Além da dependência funcional, o respondente da Cooperativa 1 destacou em relação à dependência relacional, que as organizações que compõem o setor precisam dialogar continuamente a respeito da crise hídrica. O respondente ressaltou a necessidade de o governo colaborar com maior direcionamento de informações sobre recursos hídricos. Afirmou que a Agência Nacional de Águas (ANA) produz diversos relatórios, contudo não há público que utilize as informações disponíveis em tomadas de decisões. Falta informação de qualidade, acesso, entendimento e apesar da crise ter afetado o setor de forma grave, recentemente não está ocorrendo compartilhamento de informações a respeito da crise hídrica, segundo o mesmo.

Sobre a qualidade da mão de obra no setor, na opinião deste respondente evoluiu muito e houve mudança de foco sobre de quem é a responsabilidade de capacitação, completando que não pode ficar apenas ao encargo dos usineiros. Para o respondente da Cooperativa 1 o setor sucroalcooleiro, em comparação aos demais produtores de alimentos, é o mais adaptável, menos vulnerável e mais resiliente.

4.6.2.2 Cadeia da Laranja

Produtores: Entre os produtores foi destacado que o momento que aconteceu a crise hídrica, trouxe impactos mais graves, pois afetou a fase da colheita da safra da laranja, prejudicando a produtividade e qualidade do pomar. A crise hídrica gerada pela falta de chuvas neste período, foi agravada pela elevação da temperatura e favoreceu o surgimento de pragas nas plantações. Tornou necessário o fortalecimento do relacionamento entre produtores e fornecedores de insumos para desenvolvimento de novos fertilizantes e melhoria nas práticas de pulverização que dependem da utilização de água em sua composição.
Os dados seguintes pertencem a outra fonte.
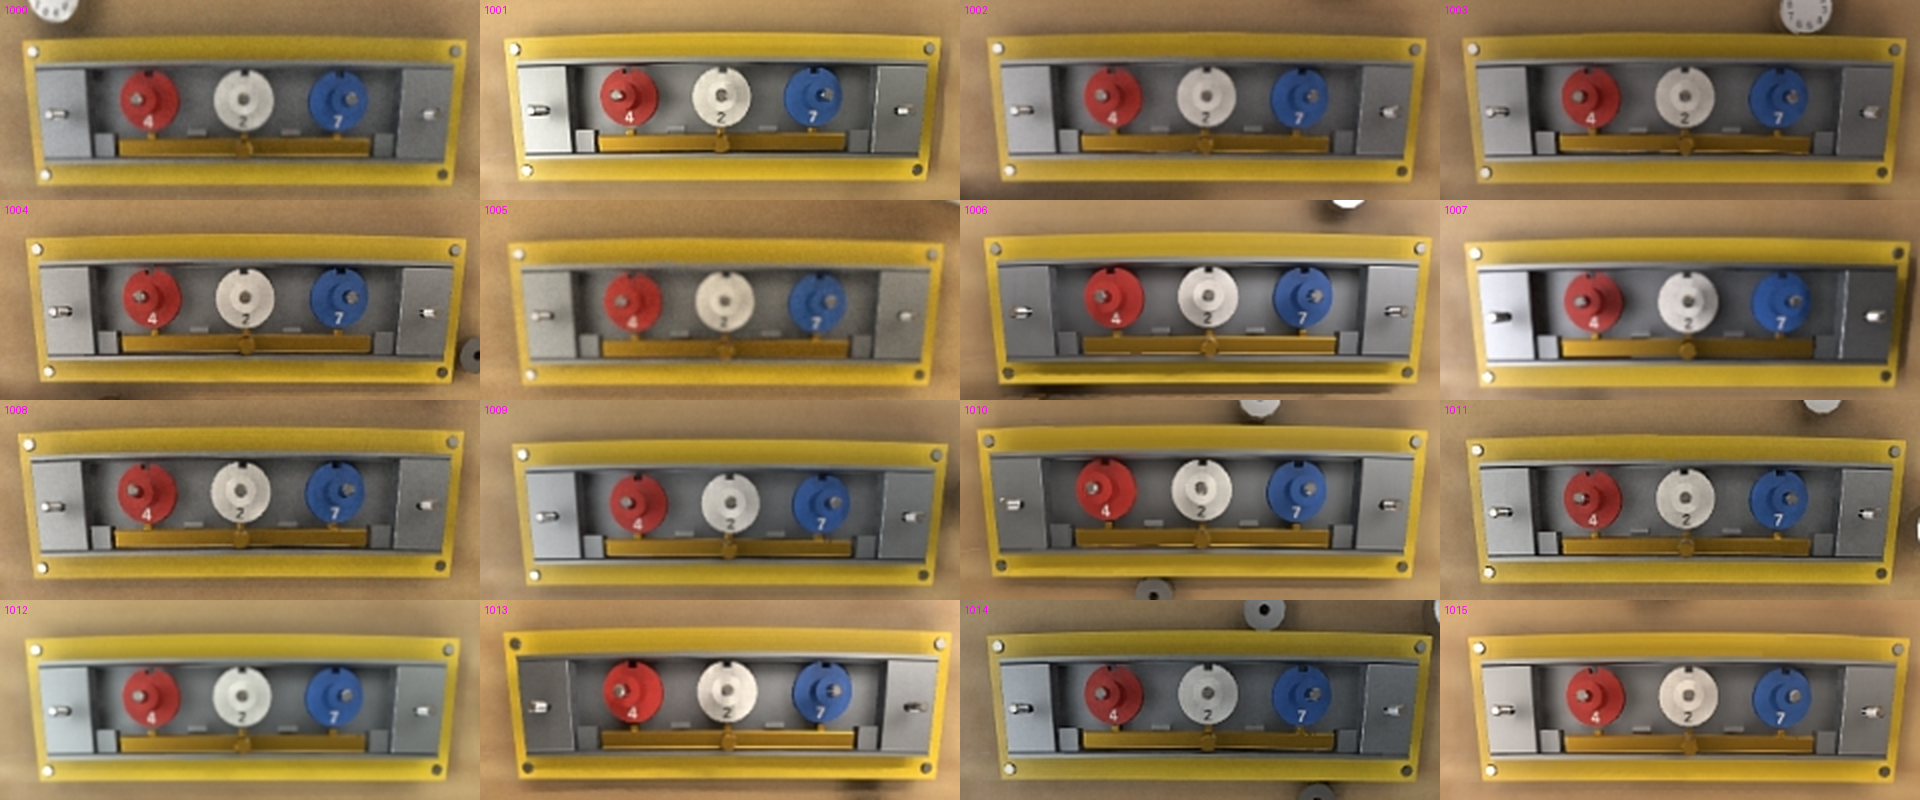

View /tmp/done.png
Processadores: Entre os processadores também houve necessidade de maior aproximação com os fornecedores, no intuito de buscar fortalecimento para suprimento de laranja, haja vista que a indústria concorreu mais fortemente devido escassez do produto. Desta forma, por meio de encontros e reuniões de negócios, enfatizavam as vantagens de contratos estabelecidos durante o ano inteiro, ao invés de seguir o calendário da indústria que interrompe a compra de matéria-prima na entressafra (janeiro a março). Por outro lado, um dos respondentes processadores revelou que o relacionamento com os clientes foi afetado porque os preços tiveram que ser repassados. Os preços chegaram a aumentar em mais de 50% em meados de outubro de 2015 para 2016 (R$ 14 para R$ 30, caixa 40 Kg).

Compradores: Entre os compradores, a rede de restaurantes destacou a dependência funcional para suprimento de água para as operações, por meio da companhia de abastecimento do Estado (SABESP): “[...] identificamos que a grande maioria dos restaurantes conseguiria operar com as caixas d’água e o volume de água depois de um corte. Então a gente tinha capacidades de operação que variavam de 1 a 3 dias com a água estocada nas caixas d’ água via Sabesp”.

A rede de restaurantes 2 também trouxe esta preocupação e acrescentou que em casos de contingência tem recorrido as empresas que fornecem água por meio de caminhões-pipa. Esta alternativa tem sido utilizada com frequência, mas a regulamentação do serviço, normas de controle e vigilância sanitária ainda não estão definidas de forma clara, na opinião do respondente da rede de restaurantes 2.